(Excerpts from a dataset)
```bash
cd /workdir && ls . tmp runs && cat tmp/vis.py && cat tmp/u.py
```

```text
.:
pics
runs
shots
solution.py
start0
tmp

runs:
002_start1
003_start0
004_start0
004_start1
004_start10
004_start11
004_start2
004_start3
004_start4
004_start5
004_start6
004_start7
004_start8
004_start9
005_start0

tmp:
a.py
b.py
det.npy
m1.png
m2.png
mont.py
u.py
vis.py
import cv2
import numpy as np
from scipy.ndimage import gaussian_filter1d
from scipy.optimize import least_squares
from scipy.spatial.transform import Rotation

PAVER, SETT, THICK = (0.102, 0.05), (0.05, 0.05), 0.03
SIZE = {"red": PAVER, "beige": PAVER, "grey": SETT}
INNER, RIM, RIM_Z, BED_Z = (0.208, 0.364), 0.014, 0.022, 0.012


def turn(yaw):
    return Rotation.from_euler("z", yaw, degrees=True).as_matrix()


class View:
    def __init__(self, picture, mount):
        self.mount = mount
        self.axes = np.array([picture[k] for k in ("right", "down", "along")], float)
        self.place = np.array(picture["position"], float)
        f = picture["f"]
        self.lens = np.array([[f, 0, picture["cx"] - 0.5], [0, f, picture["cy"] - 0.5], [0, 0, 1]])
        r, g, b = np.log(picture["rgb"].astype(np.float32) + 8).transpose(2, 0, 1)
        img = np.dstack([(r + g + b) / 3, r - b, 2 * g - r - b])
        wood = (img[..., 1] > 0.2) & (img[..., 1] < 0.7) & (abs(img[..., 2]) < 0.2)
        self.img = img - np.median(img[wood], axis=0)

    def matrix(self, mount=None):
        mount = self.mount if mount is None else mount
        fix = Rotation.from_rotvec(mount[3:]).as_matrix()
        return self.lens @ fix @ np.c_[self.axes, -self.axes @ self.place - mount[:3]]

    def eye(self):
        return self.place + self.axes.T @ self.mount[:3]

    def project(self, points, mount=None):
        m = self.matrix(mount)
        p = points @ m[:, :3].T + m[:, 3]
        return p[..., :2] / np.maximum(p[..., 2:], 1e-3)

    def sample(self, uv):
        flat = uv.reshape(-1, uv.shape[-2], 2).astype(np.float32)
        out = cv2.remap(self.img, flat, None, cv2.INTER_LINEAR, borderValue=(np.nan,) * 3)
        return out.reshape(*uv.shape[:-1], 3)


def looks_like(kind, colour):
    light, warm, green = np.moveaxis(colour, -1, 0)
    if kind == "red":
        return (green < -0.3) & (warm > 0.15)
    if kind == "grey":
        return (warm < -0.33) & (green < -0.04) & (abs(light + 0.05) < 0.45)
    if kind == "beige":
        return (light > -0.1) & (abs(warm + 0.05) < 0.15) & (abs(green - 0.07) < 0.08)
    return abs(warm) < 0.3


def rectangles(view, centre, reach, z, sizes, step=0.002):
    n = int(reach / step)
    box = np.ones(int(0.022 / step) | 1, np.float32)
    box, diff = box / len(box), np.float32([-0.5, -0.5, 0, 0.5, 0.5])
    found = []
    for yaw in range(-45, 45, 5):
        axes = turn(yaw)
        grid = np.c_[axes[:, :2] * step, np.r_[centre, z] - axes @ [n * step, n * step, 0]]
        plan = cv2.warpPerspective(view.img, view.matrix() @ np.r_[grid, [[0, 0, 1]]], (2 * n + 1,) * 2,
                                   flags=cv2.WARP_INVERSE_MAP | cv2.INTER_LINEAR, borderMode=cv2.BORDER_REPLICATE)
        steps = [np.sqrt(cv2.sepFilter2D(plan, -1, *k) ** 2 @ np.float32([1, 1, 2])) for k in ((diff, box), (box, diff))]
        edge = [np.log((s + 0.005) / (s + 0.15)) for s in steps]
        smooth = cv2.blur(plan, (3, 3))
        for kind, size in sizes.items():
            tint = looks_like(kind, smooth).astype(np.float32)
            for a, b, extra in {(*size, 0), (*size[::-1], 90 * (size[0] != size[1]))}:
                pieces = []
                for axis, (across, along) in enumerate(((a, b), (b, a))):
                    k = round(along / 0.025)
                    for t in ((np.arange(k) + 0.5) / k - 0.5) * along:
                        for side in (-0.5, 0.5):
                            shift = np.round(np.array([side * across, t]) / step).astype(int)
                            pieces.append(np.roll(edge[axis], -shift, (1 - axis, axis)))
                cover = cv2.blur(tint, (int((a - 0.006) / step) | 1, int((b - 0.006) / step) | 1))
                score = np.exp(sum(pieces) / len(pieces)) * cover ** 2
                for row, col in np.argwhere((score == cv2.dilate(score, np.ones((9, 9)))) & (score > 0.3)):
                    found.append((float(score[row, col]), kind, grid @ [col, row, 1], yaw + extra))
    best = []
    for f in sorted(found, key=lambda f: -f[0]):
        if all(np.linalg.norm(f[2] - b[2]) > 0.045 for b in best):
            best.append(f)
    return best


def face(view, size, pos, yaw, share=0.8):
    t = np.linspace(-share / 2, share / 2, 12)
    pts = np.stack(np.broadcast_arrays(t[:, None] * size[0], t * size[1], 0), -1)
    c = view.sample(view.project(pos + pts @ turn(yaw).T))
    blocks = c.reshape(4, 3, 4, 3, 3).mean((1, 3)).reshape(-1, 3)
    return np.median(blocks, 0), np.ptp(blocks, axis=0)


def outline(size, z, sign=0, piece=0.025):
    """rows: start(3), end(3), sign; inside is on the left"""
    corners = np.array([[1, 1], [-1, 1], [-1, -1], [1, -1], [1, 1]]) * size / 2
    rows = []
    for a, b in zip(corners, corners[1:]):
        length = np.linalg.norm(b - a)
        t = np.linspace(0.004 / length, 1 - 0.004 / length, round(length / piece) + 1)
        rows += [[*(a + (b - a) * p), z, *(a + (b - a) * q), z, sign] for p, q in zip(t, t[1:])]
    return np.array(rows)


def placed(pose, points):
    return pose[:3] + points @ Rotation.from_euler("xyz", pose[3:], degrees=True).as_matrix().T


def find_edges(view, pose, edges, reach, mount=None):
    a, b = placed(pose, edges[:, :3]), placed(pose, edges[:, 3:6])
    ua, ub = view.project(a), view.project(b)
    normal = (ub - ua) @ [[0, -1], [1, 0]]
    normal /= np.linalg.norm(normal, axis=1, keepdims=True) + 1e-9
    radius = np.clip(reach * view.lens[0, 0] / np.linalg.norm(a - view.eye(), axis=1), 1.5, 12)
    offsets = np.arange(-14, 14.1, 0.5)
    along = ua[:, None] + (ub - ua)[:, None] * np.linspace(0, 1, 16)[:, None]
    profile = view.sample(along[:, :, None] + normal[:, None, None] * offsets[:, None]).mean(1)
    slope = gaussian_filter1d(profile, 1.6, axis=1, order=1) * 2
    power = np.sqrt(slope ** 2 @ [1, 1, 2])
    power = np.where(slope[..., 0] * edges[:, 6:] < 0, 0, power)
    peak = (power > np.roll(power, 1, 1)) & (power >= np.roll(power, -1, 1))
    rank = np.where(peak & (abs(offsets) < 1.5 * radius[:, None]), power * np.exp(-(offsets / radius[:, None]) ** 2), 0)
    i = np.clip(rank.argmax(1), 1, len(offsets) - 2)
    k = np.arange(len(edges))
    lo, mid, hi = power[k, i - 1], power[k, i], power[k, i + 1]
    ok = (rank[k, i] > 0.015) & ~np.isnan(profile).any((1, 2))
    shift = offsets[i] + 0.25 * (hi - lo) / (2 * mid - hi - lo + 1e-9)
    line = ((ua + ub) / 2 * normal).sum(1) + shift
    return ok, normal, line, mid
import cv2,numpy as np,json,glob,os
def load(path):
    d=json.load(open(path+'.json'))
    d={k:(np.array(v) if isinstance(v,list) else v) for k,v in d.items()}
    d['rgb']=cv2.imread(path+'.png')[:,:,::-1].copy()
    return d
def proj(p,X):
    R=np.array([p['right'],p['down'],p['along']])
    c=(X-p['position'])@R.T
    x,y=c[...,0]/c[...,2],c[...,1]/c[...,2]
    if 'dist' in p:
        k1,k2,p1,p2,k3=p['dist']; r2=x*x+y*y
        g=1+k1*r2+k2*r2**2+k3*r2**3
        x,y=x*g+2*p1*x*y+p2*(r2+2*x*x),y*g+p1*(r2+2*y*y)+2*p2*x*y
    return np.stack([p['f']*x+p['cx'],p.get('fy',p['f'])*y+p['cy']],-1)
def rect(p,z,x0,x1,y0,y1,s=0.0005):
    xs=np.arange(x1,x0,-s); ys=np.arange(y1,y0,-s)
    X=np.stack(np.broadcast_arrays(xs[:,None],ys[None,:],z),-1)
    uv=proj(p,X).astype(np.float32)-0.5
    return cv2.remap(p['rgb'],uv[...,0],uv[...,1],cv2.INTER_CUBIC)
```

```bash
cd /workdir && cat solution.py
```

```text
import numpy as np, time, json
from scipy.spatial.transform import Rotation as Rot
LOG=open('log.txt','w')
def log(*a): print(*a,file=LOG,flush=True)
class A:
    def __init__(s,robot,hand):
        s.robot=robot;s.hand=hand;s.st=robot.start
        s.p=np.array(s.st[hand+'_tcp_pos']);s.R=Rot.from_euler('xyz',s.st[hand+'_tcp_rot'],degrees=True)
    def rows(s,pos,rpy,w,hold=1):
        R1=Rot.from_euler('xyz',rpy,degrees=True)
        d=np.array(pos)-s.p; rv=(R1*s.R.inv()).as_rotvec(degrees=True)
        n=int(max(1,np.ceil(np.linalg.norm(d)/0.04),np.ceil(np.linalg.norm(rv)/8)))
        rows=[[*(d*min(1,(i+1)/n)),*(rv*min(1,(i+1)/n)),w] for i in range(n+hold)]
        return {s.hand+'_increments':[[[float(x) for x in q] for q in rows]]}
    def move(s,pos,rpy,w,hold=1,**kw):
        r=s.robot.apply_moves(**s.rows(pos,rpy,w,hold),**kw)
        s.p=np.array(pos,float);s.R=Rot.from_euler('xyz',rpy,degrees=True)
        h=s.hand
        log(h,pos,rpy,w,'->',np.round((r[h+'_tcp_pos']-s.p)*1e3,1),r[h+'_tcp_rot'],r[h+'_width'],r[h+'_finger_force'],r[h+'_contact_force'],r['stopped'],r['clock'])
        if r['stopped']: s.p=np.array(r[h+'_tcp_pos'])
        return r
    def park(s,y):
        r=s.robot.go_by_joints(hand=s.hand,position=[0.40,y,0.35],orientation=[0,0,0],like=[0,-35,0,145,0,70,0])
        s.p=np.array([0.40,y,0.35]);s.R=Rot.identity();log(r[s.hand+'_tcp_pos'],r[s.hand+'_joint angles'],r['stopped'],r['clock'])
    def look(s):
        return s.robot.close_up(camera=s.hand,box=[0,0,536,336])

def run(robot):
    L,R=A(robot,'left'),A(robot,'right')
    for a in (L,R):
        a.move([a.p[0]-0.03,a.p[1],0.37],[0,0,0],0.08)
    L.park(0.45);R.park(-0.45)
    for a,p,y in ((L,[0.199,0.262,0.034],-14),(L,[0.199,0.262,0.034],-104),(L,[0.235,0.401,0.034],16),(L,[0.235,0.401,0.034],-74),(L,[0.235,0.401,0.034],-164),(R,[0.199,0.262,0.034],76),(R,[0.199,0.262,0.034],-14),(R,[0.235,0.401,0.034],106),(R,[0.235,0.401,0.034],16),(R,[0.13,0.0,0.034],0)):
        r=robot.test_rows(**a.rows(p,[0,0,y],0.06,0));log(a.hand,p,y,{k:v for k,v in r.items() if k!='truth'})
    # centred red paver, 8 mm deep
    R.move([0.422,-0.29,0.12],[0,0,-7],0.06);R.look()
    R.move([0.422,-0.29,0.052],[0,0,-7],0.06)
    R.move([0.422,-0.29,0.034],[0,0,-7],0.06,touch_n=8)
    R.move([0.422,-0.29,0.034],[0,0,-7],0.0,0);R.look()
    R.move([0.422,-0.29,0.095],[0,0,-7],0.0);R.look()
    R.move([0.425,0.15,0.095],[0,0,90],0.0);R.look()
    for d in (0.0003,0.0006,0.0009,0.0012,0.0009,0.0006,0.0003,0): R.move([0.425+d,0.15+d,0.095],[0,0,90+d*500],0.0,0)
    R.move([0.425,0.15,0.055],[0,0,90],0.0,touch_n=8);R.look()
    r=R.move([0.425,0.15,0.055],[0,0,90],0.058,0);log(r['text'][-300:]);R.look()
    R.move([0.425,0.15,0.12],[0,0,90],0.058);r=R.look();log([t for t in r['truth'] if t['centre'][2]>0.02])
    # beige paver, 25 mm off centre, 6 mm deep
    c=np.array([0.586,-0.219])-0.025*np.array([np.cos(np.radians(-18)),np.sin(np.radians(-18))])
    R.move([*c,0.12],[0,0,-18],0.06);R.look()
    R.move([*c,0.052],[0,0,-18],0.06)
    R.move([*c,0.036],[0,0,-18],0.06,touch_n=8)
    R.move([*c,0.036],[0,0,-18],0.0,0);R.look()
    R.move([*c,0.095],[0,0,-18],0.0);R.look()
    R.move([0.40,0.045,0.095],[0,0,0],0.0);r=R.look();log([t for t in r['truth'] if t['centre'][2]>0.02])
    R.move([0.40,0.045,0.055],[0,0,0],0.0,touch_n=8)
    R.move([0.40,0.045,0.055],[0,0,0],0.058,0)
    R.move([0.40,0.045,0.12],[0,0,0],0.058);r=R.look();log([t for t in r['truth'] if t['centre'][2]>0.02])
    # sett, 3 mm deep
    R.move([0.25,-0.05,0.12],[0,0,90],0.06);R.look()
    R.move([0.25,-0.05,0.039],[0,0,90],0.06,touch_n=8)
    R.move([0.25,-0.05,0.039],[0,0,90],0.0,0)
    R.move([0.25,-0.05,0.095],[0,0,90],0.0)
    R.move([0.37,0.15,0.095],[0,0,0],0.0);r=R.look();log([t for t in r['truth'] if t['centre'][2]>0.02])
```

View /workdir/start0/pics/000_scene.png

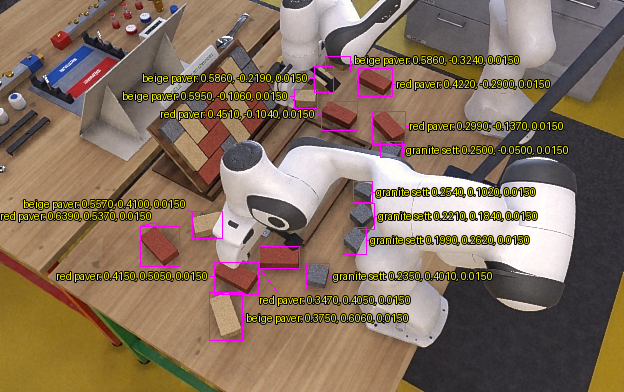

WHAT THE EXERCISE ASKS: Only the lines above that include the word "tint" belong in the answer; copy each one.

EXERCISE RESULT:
            tint = looks_like(kind, smooth).astype(np.float32)
                cover = cv2.blur(tint, (int((a - 0.006) / step) | 1, int((b - 0.006) / step) | 1))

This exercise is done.